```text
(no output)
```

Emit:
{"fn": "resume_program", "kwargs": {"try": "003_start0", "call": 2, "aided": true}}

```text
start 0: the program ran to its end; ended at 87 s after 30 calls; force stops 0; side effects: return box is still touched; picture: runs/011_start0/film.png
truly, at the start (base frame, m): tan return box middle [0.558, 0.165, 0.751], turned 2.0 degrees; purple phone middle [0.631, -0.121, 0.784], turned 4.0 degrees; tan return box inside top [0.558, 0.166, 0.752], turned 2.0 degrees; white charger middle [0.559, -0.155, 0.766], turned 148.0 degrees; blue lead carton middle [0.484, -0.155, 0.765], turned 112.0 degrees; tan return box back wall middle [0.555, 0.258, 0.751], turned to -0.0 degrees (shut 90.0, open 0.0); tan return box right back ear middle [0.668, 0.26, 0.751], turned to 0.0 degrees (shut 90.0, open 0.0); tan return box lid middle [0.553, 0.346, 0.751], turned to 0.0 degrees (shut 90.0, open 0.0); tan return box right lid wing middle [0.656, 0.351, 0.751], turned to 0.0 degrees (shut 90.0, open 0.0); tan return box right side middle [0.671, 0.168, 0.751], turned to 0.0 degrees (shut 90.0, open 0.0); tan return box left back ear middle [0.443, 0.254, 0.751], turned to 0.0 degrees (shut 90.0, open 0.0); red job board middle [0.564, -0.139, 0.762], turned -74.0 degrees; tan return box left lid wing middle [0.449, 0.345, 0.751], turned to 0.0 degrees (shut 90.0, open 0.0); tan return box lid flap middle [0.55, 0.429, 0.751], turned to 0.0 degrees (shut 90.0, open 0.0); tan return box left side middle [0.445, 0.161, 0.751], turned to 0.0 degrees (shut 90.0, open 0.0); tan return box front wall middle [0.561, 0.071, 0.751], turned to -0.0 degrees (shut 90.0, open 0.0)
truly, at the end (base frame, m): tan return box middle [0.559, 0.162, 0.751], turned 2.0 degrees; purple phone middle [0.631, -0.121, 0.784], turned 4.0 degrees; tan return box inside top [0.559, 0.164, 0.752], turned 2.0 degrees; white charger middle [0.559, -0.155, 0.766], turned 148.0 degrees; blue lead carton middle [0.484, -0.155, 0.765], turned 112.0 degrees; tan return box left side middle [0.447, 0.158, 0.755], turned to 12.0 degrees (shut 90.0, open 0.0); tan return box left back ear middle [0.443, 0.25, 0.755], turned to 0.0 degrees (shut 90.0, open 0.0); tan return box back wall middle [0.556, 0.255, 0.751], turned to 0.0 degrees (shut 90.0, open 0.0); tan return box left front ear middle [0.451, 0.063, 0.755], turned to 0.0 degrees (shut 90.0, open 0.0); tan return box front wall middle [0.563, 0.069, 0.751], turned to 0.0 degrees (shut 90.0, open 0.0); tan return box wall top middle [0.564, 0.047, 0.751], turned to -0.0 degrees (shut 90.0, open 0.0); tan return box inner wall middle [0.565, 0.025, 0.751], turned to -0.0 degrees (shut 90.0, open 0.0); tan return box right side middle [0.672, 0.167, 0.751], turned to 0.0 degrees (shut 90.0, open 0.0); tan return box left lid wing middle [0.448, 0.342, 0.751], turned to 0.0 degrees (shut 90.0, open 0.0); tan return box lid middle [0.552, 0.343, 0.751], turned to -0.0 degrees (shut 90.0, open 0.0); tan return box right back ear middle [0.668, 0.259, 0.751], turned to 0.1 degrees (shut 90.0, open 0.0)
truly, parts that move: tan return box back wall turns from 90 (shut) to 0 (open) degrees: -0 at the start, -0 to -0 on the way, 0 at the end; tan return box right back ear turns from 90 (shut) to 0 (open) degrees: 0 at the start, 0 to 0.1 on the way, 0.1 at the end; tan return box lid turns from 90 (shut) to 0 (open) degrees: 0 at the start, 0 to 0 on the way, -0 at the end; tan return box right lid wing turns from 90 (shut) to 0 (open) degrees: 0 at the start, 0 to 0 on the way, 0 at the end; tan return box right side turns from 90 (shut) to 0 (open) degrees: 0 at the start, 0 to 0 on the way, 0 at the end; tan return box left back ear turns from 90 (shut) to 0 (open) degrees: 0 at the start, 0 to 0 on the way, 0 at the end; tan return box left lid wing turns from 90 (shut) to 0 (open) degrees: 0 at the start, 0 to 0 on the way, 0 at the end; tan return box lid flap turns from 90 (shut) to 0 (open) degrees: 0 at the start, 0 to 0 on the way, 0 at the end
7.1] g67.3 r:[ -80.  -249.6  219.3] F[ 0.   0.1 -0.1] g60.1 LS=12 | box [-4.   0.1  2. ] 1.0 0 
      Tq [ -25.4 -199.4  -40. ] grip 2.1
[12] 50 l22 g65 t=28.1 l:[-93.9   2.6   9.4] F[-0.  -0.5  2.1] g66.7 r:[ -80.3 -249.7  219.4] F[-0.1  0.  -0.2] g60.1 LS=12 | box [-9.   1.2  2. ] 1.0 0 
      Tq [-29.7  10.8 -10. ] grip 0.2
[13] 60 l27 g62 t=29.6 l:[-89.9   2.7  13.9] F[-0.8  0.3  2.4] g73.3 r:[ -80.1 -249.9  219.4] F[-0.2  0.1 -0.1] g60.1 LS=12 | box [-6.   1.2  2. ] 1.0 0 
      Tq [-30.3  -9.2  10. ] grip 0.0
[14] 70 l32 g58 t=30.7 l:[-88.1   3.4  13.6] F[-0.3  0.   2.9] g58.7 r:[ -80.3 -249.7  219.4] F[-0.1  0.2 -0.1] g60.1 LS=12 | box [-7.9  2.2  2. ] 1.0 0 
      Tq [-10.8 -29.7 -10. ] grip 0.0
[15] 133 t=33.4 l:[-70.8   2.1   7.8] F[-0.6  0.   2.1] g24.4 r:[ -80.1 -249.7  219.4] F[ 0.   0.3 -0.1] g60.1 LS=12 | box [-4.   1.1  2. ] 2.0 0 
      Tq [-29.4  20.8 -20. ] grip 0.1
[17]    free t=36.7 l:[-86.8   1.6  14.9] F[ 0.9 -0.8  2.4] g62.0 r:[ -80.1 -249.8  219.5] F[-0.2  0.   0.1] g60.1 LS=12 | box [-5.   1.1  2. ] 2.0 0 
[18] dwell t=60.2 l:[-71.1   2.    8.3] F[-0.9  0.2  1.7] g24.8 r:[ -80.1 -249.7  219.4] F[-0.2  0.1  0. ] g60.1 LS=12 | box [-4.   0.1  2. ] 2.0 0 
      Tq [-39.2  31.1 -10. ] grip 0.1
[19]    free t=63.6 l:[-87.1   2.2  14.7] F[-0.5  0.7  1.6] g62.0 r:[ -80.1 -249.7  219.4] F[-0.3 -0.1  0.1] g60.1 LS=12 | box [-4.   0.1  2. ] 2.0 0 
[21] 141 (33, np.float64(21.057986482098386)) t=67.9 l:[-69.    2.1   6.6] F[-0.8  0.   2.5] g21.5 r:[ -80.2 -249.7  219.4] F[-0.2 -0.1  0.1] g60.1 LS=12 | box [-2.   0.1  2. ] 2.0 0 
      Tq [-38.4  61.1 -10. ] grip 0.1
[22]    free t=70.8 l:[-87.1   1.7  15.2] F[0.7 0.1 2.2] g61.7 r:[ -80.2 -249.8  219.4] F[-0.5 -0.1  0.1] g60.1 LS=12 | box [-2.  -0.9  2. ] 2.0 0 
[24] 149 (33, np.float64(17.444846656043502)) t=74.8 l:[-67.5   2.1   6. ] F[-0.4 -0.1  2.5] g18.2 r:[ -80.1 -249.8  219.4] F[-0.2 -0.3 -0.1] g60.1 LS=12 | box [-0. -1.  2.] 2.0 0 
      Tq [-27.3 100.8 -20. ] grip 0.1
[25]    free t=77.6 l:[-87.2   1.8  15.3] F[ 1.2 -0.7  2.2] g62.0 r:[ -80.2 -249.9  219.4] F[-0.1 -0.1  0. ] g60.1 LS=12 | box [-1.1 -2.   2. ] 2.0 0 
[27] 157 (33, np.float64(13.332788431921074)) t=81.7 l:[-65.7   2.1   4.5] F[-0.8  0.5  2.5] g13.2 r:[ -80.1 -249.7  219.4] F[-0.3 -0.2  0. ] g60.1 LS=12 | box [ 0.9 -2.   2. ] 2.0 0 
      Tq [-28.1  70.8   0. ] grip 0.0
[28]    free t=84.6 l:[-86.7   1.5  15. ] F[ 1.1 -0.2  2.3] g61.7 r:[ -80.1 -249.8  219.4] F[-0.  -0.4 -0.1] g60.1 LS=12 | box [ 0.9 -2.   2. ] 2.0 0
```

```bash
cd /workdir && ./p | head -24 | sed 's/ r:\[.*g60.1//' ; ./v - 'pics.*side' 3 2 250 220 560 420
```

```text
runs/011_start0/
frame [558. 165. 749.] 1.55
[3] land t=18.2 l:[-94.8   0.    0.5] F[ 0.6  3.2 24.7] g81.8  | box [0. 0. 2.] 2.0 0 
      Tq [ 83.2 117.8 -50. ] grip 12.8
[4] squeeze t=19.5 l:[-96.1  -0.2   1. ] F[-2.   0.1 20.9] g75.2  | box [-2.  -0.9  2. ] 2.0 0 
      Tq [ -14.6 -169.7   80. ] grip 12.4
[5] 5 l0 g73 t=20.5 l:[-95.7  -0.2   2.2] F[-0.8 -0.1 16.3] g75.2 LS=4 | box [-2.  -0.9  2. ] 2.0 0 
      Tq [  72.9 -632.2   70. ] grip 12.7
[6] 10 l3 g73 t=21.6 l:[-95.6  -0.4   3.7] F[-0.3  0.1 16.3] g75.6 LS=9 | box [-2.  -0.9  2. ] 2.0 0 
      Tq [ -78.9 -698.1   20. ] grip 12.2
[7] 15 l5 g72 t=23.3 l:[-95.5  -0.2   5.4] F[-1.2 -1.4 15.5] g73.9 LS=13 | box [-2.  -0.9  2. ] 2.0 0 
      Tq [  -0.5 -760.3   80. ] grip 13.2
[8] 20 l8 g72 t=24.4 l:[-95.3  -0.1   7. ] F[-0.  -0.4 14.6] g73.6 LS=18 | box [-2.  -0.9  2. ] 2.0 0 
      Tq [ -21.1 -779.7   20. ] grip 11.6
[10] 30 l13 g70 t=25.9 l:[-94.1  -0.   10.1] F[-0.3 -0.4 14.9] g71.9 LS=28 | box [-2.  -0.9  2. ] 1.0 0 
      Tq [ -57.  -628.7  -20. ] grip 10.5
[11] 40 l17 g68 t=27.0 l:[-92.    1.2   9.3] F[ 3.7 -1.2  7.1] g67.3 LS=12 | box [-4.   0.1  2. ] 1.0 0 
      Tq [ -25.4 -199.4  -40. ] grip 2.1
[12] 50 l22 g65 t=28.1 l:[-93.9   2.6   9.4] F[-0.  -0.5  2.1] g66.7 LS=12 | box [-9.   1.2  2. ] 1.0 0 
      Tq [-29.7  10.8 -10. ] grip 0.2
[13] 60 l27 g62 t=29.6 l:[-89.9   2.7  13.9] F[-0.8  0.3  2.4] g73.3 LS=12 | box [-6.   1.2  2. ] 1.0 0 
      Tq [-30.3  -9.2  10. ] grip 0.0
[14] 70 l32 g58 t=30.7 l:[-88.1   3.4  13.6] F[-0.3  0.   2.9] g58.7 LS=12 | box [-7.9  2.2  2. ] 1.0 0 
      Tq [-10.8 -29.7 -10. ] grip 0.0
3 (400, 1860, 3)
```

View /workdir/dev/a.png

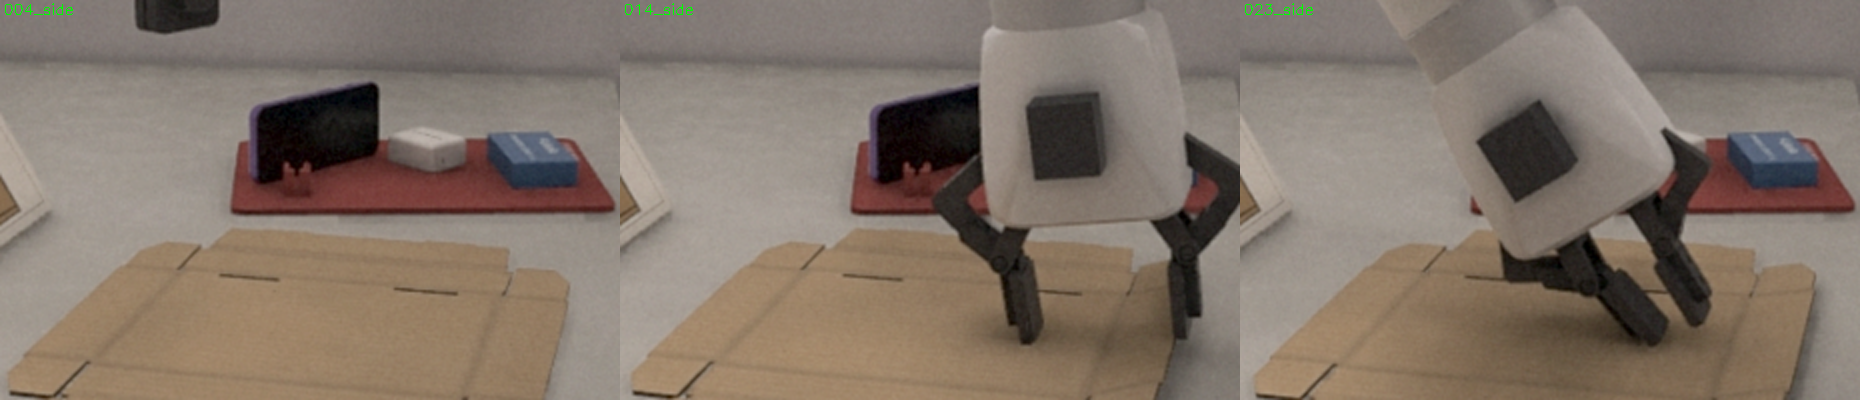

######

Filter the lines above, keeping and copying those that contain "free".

[17]    free t=36.7 l:[-86.8   1.6  14.9] F[ 0.9 -0.8  2.4] g62.0 r:[ -80.1 -249.8  219.5] F[-0.2  0.   0.1] g60.1 LS=12 | box [-5.   1.1  2. ] 2.0 0 
[19]    free t=63.6 l:[-87.1   2.2  14.7] F[-0.5  0.7  1.6] g62.0 r:[ -80.1 -249.7  219.4] F[-0.3 -0.1  0.1] g60.1 LS=12 | box [-4.   0.1  2. ] 2.0 0 
[22]    free t=70.8 l:[-87.1   1.7  15.2] F[0.7 0.1 2.2] g61.7 r:[ -80.2 -249.8  219.4] F[-0.5 -0.1  0.1] g60.1 LS=12 | box [-2.  -0.9  2. ] 2.0 0 
[25]    free t=77.6 l:[-87.2   1.8  15.3] F[ 1.2 -0.7  2.2] g62.0 r:[ -80.2 -249.9  219.4] F[-0.1 -0.1  0. ] g60.1 LS=12 | box [-1.1 -2.   2. ] 2.0 0 
[28]    free t=84.6 l:[-86.7   1.5  15. ] F[ 1.1 -0.2  2.3] g61.7 r:[ -80.1 -249.8  219.4] F[-0.  -0.4 -0.1] g60.1 LS=12 | box [ 0.9 -2.   2. ] 2.0 0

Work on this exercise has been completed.